The cities of the world today present to the gaze of the traveler striking contrasts between old and new. In days of yore the construction of homes was in the nature of a castle. Each house was defended by a high fence or wall, behind which dogs barked furiously at all who approached, who were presumably foes until otherwise proven. Such places did not lack beauty. Nor were passers-by always wanting in charm. But in each case the beauty and charm were hidden by defensive battlements. Such are the cities of hearts when their love is concealed by the battlements erected by superstition and fear. In many of the new cities the absence of walls reveals velvet lawns and the varied charm of flowers. The adornments of the home, the sport of the children, the family co-operation in simple toil, create impressions of friendliness and accentuate the joy of life.

Those who visualize the City of God have faith in the final outcome of human destiny through a love that transcends all boundaries of race.

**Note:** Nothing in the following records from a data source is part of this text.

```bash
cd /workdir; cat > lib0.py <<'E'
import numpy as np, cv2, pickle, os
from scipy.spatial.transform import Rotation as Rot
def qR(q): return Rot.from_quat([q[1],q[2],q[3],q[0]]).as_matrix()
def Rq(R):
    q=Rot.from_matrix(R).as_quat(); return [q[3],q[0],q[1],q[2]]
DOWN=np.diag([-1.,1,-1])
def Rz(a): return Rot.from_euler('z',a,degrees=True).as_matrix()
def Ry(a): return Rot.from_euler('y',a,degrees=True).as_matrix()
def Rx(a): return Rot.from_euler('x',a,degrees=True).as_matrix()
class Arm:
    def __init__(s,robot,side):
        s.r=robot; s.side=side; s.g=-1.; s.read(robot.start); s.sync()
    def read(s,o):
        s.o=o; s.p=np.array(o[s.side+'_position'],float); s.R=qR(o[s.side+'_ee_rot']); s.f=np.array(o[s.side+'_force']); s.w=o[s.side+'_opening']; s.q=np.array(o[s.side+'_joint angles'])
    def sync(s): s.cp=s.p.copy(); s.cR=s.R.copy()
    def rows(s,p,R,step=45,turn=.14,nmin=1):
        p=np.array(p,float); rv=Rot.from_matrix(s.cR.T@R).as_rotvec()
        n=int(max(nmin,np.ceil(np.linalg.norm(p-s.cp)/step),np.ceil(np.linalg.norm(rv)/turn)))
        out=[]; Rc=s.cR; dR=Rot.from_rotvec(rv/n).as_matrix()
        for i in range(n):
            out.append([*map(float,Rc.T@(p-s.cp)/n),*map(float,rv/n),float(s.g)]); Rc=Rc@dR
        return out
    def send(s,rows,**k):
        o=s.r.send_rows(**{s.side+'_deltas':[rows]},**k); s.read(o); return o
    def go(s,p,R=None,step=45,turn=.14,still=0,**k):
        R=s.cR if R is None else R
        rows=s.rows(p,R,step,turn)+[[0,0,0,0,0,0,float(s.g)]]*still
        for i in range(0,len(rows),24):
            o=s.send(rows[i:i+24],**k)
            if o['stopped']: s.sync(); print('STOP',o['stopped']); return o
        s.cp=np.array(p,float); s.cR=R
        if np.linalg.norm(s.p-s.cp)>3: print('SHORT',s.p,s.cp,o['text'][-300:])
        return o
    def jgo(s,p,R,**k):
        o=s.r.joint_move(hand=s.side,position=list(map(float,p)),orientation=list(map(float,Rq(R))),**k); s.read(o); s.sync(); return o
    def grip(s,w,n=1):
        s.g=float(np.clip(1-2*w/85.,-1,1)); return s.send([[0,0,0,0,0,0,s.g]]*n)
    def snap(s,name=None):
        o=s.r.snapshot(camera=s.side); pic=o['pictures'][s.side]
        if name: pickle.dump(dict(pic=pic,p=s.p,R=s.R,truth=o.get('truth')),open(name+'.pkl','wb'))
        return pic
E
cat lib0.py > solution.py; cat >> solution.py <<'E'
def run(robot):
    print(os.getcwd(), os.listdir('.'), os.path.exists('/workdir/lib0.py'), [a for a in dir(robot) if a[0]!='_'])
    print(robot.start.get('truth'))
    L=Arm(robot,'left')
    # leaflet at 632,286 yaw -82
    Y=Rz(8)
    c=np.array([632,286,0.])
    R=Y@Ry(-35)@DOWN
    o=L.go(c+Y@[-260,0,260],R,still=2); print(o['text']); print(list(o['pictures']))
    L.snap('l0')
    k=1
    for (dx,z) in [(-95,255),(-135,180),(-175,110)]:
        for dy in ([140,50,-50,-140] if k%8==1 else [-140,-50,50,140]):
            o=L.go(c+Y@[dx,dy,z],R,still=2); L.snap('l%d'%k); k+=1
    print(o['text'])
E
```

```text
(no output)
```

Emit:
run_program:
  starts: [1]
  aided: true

Herein lies joy to the worker whose toil is linked with heaven as he serves mankind en masse as well as singly. Peace to the nations when ready to pursue those ideals that guide the people of splendor. Perfection in education when the youth are allowed to treasure the jewels of minds and hearts despite the obstinate barriers of caste. Wealth for governments when the huge sums now given to armaments are by common consent turned into channels of construction. Solace for the needy when deserts are irrigated, waste places reclaimed, slums removed, the deep yields its coffers and the earth its fruits. Illumination to humanity when every man sees in his neighbor a garment in which God has clothed the reflection of the Manifestation of Himself. Glory for the whole world when receptive to divine civilization which descends through the majestic revelation of His Holiness Bahá’u’lláh, the Shining Orb of His Covenant and the protection of His laws by which all races are banded together in the exaltation of service.

The story runs that a youth long absent from home in pursuit of education returned and was overjoyed to find that he now had a younger brother, born during his absence. He eagerly and lovingly embraced the newcomer. But alas! That child of immature years seeing in his brother only a stranger and all unaware of the relationship made a great outcry, wiggled out of his arms and even scratched his brother’s face.

Such is all too often the attitude of people of one group toward those of another when uninformed of the divine law which makes all men brothers. Such immaturity in a time of rapid changes must soon happily pass as that which is real comes more and more into view.

That reality is the co-operation of all mankind in productive enterprises, the awakening of spiritual life, the assurance of the way of God, and the enkindlement of the flame of divine love which removes all clouds. To forsake prejudice is better than to amass wealth. The conquest of animosities is far greater than victory over one’s foes. The struggle for universal good is far nobler than the desire for personal success.

The Glory of the rising Sun reveals the way. Victory and joy to those who strive!